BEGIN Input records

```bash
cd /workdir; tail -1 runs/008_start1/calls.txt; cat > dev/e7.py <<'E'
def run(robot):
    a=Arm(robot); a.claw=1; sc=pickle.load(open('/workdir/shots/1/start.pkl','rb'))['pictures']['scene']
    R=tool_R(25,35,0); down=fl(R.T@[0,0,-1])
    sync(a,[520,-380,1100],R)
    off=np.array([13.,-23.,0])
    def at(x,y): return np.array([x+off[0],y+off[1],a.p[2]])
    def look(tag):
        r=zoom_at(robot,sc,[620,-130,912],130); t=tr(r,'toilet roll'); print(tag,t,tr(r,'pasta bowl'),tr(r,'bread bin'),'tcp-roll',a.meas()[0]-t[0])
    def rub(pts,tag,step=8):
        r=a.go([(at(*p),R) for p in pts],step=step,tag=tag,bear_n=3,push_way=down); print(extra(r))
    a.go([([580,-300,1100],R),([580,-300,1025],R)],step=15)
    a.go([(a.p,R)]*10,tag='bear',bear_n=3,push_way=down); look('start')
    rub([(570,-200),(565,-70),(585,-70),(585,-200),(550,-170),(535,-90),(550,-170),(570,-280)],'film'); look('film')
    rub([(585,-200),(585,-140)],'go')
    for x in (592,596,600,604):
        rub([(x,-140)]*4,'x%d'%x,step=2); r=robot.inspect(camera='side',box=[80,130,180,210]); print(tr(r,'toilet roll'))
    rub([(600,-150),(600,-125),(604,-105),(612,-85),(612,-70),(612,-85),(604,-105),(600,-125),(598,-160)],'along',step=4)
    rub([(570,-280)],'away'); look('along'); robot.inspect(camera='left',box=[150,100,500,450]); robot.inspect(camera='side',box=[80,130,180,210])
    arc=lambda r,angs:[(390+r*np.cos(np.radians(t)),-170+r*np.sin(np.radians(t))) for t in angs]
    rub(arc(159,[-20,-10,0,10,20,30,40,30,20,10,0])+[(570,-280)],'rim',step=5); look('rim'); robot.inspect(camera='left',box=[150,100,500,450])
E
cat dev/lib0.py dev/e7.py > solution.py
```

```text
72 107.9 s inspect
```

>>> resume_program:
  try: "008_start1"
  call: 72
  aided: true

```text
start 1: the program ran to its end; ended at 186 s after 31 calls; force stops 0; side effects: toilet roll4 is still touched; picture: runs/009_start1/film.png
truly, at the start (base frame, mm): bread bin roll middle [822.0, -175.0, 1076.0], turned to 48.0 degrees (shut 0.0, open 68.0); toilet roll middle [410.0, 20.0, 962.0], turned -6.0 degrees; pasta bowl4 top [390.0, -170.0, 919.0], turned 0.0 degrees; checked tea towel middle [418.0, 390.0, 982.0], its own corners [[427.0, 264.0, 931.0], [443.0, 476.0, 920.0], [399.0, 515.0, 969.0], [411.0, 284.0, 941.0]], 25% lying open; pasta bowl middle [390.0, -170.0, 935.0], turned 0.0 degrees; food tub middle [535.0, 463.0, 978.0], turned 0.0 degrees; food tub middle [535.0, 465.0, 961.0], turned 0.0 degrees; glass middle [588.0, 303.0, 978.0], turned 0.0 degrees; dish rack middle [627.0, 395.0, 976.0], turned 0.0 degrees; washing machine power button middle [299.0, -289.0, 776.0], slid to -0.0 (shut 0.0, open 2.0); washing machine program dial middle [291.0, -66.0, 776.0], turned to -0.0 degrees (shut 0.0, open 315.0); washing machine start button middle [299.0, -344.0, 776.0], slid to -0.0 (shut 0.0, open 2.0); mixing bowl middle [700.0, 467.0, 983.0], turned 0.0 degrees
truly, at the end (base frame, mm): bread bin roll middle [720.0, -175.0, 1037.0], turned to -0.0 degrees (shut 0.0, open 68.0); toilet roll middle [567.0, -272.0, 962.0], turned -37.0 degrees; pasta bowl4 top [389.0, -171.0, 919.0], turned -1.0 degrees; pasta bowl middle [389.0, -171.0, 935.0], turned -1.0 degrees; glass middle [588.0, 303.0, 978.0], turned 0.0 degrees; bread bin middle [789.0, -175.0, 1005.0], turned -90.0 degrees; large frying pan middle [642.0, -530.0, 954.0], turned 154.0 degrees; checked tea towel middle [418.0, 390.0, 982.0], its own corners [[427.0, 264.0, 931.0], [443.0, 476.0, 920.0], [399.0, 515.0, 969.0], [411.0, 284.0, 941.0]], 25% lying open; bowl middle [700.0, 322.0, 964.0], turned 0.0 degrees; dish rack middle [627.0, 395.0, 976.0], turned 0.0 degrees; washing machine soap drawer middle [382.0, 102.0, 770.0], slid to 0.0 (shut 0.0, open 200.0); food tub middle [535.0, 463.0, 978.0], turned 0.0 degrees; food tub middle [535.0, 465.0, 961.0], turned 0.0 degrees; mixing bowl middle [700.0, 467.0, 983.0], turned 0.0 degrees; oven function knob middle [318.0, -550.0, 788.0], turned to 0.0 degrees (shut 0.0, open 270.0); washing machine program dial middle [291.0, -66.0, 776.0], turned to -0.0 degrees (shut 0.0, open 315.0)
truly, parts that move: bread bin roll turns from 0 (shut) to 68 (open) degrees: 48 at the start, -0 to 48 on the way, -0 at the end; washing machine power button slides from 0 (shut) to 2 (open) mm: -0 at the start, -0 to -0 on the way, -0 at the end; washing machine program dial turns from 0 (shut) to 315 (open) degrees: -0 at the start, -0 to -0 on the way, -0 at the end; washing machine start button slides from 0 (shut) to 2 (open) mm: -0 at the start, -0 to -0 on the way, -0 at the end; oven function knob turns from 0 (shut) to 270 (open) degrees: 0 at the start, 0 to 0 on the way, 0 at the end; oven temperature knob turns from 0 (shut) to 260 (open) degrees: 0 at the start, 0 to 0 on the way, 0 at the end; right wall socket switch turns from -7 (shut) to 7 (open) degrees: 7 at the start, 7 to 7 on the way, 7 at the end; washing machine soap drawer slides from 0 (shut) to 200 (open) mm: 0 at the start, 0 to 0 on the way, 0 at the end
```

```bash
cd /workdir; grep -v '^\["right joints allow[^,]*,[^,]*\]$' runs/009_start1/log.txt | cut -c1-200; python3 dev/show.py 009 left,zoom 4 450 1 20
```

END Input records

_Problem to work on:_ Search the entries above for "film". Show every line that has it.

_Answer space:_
    rub([(570,-200),(565,-70),(585,-70),(585,-200),(550,-170),(535,-90),(550,-170),(570,-280)],'film'); look('film')
start 1: the program ran to its end; ended at 186 s after 31 calls; force stops 0; side effects: toilet roll4 is still touched; picture: runs/009_start1/film.png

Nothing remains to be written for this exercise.